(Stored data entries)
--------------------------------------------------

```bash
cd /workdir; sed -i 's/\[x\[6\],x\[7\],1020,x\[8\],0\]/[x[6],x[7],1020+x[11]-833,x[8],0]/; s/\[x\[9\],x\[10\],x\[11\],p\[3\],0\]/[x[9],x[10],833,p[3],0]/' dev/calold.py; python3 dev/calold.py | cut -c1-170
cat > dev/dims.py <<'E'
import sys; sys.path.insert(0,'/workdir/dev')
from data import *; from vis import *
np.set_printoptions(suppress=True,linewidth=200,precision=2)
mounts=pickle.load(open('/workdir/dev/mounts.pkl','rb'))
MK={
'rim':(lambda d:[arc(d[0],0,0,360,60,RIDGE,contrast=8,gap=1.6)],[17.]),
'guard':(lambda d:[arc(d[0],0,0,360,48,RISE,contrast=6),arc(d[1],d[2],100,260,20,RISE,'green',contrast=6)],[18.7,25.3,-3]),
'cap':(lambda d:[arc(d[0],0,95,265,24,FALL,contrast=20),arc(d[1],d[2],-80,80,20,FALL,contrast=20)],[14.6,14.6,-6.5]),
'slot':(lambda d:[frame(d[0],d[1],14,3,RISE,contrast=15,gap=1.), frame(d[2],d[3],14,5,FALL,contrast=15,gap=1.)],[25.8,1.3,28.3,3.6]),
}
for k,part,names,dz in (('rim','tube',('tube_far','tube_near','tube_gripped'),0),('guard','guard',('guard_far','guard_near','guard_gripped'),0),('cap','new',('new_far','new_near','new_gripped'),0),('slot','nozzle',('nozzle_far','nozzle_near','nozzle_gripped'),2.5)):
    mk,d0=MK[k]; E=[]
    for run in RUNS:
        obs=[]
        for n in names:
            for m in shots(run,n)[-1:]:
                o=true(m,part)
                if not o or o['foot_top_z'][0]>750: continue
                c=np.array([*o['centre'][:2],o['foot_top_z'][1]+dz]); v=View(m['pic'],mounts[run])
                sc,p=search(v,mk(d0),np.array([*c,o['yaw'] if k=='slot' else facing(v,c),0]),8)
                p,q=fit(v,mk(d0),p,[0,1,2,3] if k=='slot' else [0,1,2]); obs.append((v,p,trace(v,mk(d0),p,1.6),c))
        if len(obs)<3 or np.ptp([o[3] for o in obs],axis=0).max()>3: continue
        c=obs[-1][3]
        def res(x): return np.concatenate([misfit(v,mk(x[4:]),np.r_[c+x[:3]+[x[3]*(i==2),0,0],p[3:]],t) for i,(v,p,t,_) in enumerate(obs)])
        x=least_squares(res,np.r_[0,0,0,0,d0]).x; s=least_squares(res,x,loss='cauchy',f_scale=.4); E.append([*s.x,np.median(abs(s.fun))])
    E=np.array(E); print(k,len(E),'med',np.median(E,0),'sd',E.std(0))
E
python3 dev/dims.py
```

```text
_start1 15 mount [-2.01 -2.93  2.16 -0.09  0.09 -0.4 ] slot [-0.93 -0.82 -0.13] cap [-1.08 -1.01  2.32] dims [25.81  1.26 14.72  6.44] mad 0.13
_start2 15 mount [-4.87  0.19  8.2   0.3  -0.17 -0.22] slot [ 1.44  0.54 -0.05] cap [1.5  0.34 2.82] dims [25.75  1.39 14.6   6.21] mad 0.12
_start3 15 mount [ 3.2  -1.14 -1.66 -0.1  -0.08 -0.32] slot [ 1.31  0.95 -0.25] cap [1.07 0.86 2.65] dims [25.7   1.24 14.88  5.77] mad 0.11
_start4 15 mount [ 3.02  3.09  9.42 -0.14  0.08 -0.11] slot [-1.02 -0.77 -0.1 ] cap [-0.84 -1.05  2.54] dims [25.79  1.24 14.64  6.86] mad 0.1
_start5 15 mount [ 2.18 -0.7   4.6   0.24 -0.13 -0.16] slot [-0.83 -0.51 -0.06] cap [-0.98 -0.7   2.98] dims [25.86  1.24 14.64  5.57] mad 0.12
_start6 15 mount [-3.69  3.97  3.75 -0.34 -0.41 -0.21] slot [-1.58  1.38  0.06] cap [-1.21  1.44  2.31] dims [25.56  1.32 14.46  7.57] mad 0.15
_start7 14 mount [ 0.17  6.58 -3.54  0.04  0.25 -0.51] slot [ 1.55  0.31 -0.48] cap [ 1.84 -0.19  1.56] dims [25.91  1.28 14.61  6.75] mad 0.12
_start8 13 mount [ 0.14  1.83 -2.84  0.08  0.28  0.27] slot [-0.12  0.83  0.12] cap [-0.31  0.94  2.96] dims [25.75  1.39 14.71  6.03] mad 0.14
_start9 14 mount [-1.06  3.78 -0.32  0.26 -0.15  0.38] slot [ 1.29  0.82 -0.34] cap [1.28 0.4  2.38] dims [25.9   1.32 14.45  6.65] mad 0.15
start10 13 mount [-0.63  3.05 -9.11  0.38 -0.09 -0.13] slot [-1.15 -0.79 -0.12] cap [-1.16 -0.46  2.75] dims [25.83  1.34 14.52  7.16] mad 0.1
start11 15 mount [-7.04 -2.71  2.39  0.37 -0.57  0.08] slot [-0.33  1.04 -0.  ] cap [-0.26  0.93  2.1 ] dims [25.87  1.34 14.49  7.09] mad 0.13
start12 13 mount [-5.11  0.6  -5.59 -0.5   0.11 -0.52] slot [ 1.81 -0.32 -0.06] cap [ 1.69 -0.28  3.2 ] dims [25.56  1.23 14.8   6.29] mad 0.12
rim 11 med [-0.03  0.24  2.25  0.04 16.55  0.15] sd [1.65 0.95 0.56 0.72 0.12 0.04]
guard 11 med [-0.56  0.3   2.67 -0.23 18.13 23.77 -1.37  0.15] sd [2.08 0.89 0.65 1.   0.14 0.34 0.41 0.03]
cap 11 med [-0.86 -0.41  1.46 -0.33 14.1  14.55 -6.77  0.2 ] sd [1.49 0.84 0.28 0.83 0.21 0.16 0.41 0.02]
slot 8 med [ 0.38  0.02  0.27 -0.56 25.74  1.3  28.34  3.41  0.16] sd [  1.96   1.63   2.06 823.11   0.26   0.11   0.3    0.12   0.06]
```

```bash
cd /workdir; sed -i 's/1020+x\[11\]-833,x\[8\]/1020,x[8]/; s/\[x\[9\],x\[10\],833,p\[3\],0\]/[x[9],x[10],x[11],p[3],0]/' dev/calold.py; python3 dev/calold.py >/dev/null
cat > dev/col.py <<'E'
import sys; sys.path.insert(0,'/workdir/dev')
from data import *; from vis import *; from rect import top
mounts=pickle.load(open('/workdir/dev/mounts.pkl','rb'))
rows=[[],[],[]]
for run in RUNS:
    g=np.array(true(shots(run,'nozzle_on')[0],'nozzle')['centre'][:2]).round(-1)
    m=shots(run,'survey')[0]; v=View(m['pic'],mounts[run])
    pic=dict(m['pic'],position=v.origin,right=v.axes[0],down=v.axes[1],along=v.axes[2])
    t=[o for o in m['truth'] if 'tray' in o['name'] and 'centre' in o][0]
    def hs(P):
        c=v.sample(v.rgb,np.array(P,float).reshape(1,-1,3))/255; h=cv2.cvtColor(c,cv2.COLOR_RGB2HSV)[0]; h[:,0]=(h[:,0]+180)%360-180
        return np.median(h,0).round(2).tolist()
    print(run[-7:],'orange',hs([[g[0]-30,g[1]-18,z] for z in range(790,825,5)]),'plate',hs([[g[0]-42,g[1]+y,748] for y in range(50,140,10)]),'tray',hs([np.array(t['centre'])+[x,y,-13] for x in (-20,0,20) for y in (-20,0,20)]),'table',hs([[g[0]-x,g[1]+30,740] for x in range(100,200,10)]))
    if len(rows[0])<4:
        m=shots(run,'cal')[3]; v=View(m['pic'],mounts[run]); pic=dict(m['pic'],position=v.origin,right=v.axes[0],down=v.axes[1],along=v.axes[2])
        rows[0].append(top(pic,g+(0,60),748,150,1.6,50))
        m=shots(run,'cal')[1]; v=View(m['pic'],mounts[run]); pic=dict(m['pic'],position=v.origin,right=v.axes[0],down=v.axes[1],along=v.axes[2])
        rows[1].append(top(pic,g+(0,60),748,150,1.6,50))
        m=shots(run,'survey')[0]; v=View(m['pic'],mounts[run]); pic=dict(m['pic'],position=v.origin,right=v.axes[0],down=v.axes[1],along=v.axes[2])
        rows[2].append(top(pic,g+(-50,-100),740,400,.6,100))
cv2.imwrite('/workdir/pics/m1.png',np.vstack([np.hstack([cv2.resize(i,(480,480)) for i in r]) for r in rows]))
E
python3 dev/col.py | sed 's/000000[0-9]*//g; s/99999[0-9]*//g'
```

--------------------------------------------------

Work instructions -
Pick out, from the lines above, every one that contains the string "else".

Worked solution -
                sc,p=search(v,mk(d0),np.array([*c,o['yaw'] if k=='slot' else facing(v,c),0]),8)
                p,q=fit(v,mk(d0),p,[0,1,2,3] if k=='slot' else [0,1,2]); obs.append((v,p,trace(v,mk(d0),p,1.6),c))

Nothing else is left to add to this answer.